L’université et notamment les disciplines professionnelles comme l’architecture et l’ingénierie, doivent pouvoir inscrire dans leurs contenus de formations cet enjeu winwin1et l’esprit entrepreneurial chez les jeunes étudiants pour les libérer du schéma classique de l’architecte ou ingénieur prestataire de plans et de dessins techniques. L’architecte peut également inventer des pièces, des matériaux innovants (exemple « le plancher léger intégral composé de matériaux préfabriqués » fruit de l’inventeur architecte Moncef Souissi primé en 2006).
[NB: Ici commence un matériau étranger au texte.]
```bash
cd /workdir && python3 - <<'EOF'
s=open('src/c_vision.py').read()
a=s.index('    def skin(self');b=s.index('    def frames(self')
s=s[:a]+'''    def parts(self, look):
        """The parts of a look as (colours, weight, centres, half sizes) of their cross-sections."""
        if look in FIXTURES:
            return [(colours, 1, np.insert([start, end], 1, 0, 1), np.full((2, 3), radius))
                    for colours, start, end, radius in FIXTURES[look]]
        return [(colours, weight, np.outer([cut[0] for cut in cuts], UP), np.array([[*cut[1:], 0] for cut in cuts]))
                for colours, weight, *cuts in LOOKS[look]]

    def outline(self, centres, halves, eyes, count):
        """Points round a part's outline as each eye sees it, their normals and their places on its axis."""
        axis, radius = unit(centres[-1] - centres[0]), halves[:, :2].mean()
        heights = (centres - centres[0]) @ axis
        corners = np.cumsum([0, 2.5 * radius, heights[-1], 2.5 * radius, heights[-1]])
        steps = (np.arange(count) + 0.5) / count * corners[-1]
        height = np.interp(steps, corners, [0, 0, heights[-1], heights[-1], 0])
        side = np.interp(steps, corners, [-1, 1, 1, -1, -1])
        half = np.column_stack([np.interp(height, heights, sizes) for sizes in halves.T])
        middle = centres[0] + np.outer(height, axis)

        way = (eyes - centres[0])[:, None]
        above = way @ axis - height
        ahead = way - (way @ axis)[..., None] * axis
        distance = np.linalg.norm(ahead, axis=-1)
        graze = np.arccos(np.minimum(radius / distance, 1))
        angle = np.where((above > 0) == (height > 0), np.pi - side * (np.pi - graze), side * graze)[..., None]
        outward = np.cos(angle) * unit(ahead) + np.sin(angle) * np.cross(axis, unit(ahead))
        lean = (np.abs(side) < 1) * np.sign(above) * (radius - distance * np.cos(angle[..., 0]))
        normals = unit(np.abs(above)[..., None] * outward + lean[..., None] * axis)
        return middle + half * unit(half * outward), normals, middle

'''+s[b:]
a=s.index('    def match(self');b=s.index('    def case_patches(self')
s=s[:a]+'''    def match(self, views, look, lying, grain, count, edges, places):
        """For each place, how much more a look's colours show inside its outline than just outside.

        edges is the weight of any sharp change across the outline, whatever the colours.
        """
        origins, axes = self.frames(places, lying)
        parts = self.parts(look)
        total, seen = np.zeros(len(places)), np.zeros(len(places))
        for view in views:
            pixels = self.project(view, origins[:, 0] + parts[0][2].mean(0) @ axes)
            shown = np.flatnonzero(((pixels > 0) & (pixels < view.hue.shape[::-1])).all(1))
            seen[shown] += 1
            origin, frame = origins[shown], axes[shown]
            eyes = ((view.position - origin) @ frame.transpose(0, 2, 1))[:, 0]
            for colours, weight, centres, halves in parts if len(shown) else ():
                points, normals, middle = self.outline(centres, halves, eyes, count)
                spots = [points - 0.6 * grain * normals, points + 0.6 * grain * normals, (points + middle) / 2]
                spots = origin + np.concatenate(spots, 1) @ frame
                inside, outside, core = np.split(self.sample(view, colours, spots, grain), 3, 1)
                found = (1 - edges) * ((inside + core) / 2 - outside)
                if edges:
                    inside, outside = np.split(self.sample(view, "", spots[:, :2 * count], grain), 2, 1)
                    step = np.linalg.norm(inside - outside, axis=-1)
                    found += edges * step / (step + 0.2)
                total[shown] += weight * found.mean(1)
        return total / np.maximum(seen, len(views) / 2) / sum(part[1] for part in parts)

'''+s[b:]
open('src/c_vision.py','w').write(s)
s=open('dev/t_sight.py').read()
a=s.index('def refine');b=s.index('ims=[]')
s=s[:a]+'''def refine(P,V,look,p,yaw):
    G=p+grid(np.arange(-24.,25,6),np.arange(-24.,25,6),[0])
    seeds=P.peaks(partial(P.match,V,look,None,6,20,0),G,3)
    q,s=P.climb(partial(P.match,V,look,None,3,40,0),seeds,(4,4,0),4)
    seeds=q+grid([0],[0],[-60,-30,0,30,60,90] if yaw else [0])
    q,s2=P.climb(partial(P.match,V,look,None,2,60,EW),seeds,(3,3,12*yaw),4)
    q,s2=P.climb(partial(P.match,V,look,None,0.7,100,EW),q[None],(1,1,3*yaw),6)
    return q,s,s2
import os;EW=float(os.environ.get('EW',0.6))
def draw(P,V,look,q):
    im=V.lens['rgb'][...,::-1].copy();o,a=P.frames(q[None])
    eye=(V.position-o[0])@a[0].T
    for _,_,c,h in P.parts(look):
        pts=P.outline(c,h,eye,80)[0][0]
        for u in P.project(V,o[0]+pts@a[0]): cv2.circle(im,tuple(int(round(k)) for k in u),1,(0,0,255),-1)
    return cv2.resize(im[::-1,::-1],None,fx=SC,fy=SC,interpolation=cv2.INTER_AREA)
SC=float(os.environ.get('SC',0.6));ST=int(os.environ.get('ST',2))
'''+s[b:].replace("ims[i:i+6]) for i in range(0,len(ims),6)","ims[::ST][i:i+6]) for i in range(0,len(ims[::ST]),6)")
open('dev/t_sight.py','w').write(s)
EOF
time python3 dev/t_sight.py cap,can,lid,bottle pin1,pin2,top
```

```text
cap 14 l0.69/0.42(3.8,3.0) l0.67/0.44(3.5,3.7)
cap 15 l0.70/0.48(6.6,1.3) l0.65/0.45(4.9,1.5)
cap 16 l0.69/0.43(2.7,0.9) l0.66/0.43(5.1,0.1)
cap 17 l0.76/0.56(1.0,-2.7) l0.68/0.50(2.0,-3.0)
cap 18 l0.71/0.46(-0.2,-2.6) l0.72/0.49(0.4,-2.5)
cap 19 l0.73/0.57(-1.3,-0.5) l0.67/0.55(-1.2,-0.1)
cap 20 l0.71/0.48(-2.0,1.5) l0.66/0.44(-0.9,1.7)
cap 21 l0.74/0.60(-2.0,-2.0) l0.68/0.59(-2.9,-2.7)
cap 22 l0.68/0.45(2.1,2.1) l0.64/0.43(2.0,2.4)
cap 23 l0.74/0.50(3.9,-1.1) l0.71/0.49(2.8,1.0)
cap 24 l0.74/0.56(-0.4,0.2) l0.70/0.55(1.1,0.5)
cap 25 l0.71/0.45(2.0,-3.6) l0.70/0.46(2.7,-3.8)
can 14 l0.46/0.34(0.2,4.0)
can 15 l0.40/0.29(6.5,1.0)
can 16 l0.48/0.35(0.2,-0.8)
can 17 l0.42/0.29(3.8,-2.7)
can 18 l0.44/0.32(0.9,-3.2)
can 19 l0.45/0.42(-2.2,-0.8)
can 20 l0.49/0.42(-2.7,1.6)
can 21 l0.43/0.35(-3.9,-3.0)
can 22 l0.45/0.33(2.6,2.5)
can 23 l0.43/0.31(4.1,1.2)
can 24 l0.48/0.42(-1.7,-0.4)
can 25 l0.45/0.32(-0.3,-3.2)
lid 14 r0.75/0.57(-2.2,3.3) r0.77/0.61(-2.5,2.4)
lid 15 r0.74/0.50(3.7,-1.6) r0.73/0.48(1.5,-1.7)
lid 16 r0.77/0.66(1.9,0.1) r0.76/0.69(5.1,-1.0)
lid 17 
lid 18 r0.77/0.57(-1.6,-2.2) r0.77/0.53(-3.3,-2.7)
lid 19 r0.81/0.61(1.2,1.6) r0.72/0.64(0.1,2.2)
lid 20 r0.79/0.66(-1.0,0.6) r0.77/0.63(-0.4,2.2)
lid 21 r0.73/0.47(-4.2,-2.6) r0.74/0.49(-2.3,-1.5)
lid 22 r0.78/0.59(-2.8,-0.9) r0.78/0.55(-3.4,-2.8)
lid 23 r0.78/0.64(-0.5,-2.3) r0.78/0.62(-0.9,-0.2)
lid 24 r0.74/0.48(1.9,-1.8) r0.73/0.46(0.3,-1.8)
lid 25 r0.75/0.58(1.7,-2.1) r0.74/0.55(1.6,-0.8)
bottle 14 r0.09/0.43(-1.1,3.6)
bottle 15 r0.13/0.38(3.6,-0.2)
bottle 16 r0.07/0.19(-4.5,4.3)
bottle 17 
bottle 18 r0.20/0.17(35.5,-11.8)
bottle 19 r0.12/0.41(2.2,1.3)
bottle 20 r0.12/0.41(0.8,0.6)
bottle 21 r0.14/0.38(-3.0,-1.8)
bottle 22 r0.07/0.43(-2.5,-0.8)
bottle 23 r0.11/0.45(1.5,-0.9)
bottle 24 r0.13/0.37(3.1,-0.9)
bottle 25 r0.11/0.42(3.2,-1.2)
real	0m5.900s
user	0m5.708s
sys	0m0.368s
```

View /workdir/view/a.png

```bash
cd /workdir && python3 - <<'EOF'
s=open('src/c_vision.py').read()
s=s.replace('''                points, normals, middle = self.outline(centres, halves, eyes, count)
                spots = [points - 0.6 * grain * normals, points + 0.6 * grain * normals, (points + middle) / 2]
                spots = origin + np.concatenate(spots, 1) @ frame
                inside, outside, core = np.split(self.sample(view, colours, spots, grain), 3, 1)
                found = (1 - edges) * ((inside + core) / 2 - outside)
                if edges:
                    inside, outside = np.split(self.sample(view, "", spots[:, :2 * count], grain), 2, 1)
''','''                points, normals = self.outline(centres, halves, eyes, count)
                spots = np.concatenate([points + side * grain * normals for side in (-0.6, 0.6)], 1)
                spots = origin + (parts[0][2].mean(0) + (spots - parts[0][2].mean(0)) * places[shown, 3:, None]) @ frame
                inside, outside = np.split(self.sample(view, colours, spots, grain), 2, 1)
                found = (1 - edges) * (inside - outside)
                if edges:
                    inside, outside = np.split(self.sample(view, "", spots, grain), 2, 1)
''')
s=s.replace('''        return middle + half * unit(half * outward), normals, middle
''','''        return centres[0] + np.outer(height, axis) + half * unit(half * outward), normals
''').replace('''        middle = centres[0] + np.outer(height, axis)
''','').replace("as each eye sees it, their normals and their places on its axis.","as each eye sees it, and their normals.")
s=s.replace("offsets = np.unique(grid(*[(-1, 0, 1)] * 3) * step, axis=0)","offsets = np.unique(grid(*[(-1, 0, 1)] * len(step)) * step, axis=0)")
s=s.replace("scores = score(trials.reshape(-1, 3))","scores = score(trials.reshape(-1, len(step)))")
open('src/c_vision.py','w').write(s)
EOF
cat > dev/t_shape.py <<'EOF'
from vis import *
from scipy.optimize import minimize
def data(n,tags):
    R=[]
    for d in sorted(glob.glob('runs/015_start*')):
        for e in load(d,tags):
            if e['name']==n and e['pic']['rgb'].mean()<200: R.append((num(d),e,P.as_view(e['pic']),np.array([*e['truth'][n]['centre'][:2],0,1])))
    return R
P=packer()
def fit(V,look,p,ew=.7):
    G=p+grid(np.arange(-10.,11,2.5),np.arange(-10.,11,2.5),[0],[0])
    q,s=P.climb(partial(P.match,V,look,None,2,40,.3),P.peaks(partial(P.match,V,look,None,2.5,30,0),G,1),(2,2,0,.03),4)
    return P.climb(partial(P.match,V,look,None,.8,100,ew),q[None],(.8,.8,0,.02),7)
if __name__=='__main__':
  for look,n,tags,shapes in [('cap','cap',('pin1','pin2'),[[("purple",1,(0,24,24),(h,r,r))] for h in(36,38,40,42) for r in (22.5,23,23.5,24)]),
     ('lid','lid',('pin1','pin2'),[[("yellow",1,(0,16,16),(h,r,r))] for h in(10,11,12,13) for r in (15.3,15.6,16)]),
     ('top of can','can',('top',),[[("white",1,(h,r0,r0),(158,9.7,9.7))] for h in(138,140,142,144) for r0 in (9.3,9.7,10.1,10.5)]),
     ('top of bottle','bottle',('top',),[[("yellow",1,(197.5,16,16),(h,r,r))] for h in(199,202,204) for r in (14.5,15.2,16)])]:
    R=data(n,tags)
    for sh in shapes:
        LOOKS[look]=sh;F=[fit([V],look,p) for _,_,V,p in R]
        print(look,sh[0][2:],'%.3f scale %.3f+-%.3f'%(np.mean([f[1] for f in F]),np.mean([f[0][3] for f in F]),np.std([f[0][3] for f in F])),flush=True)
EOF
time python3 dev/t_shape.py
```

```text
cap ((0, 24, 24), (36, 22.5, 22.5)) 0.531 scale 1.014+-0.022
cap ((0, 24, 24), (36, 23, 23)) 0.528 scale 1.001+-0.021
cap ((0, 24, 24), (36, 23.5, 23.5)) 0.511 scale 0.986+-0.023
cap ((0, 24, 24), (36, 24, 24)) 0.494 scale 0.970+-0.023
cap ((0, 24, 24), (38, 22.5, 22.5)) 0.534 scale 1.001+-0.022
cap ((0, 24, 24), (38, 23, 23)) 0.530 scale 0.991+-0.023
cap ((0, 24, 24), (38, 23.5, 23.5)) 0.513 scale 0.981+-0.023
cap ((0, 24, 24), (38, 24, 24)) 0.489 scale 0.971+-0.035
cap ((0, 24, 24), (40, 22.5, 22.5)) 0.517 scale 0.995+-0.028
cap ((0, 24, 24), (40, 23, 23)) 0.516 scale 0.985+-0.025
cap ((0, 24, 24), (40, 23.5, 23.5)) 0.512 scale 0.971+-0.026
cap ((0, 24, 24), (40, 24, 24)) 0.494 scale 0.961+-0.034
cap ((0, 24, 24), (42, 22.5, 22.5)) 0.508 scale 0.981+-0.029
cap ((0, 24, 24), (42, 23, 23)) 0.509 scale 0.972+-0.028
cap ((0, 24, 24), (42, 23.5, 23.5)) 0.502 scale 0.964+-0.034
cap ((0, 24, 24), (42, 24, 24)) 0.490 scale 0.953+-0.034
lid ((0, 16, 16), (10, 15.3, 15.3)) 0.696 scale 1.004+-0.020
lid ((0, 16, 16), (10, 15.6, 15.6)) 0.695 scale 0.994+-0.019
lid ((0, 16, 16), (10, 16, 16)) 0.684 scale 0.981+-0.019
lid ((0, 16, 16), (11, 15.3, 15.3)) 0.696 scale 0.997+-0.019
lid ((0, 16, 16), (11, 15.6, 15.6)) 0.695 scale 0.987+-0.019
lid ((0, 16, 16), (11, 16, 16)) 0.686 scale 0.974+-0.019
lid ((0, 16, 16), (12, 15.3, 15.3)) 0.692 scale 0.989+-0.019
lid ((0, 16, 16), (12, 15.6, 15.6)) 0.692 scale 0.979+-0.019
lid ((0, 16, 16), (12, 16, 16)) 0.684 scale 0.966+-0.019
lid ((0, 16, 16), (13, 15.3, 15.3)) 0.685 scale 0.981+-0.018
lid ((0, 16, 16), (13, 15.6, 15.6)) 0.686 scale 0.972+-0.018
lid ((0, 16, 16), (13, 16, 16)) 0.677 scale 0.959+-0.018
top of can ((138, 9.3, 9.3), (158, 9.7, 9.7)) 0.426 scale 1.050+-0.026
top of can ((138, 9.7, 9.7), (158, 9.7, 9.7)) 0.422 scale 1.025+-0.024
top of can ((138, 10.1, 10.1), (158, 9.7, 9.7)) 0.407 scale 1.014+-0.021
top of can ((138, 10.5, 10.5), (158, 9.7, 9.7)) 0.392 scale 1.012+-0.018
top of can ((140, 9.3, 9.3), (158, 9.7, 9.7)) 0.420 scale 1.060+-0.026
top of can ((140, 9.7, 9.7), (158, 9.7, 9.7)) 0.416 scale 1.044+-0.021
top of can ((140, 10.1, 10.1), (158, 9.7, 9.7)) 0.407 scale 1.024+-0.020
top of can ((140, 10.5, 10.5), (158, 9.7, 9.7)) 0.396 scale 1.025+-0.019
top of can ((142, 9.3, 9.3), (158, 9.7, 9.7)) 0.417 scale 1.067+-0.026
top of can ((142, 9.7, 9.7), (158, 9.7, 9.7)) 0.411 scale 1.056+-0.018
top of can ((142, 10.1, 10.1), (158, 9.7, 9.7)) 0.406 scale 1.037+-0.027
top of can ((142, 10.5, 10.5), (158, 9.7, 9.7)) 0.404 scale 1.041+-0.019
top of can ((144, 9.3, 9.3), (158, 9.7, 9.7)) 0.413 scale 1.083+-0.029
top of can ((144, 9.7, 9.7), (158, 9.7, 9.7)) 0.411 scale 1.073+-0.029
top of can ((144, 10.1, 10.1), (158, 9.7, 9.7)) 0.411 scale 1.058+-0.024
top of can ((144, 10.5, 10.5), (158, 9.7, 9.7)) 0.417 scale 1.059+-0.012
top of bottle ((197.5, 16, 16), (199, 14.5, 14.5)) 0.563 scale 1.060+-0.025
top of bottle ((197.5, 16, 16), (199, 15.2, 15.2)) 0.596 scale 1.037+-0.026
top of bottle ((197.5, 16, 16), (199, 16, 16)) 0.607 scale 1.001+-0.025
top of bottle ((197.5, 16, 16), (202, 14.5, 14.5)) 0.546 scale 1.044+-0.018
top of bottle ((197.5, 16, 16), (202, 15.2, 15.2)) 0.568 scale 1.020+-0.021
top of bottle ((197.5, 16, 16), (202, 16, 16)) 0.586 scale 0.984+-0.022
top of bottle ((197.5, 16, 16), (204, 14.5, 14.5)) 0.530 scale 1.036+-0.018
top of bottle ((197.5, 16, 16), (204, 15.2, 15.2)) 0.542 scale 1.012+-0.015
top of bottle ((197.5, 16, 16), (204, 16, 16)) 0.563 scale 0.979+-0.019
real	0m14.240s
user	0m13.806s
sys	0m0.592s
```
Schéma présenté par M. Kamel Ben Ameur

L’architecte de renommée internationale Norman Foster s’est enrichi et a atteint une notoriété à travers ses brevets et ses gains sur les pièces technologiques qu’il a inventés pour les projets qu’il a réalisés.
De même que Google Book (1990) est l’heureux résultat d’une success story de chercheurs tunisiens (Lotfi Belkhir Docteur en Physique, Makram Mestiri et Associés).
La remise des prix aux lauréats s’est déroulée les journées 9 et 10 novembre 2016. Le 1erprix a été attribué à Sami Guetari pour son projet relatif à la production de compléments alimentaires riches en oméga 3 à partir de déchets de thon. Le 2èmeprix a été attribué à Ghassen Ferchichi pour sa fabrication d’une semelle intelligente connectée à une application mobile permettant aux diabétiques souffrant d’ulcération du pied d’éviter une aggravation. Le 3èmeprix a été attribué à Anis Sahbani pour la production de robots mobiles de sécurité des espaces.

Ce qui est regrettable c’est le peu (quasi absence) de recherches dans le domaine des matériaux de construction ou des interfaces de dessin et de conception (logiciels paramétriques) en Tunisie. Pour pallier à ce manque, notre système d’enseignement et de recherche doit nécessairement se réformer et s’inscrire dans de nouvelles dynamiques et de nouveaux paradigmes pédagogiques où la créativité, l’esprit de management et d’entreprenariat (le win-win anglo-saxon) sont au centre des structures et des raisonnements pédagogiques et didactiques, notamment, dans les domaines à formation professionnelle comme l’architecture, l’urbanisme, l’aménagement du territoire et l’ingénierie.
L’enseignement et l’éducation vivent aujourd’hui une crise à l’image du monde qui bouge à une vitesse frénétique, où les repères et les fondements s’estompent face à l’emprise du matériel.
Paradoxalement, cette mainmise du matériel, par le biais du marché libéral, nous fait prendre conscience de l’importance cruciale de l’éducation et de la faculté à produire des systèmes d’enseignements susceptibles de développer des penseurs, des citoyen(ne)s autonomes, capables de renouveau et d’innovation. D’où le rôle fondamental de l’éducation et donc de l’enseignement qui en est un des biais essentiels.